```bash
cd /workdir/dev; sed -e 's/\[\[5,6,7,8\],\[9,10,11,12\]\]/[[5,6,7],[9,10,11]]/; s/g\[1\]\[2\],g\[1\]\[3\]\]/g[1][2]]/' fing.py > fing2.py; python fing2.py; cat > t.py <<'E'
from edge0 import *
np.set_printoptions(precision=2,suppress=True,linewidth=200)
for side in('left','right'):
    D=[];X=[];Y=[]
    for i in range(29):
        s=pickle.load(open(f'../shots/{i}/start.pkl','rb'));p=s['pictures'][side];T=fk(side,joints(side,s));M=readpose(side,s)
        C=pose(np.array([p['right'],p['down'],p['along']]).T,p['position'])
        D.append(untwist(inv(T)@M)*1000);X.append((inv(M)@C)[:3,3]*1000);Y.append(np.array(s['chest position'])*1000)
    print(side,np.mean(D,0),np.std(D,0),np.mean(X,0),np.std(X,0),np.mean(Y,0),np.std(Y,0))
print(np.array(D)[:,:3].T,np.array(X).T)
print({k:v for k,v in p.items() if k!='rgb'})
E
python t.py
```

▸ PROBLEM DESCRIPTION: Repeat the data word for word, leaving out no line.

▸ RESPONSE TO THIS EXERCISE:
```bash
cd /workdir/dev; sed -e 's/\[\[5,6,7,8\],\[9,10,11,12\]\]/[[5,6,7],[9,10,11]]/; s/g\[1\]\[2\],g\[1\]\[3\]\]/g[1][2]]/' fing.py > fing2.py; python fing2.py; cat > t.py <<'E'
from edge0 import *
np.set_printoptions(precision=2,suppress=True,linewidth=200)
for side in('left','right'):
    D=[];X=[];Y=[]
    for i in range(29):
        s=pickle.load(open(f'../shots/{i}/start.pkl','rb'));p=s['pictures'][side];T=fk(side,joints(side,s));M=readpose(side,s)
        C=pose(np.array([p['right'],p['down'],p['along']]).T,p['position'])
        D.append(untwist(inv(T)@M)*1000);X.append((inv(M)@C)[:3,3]*1000);Y.append(np.array(s['chest position'])*1000)
    print(side,np.mean(D,0),np.std(D,0),np.mean(X,0),np.std(X,0),np.mean(Y,0),np.std(Y,0))
print(np.array(D)[:,:3].T,np.array(X).T)
print({k:v for k,v in p.items() if k!='rgb'})
E
python t.py
```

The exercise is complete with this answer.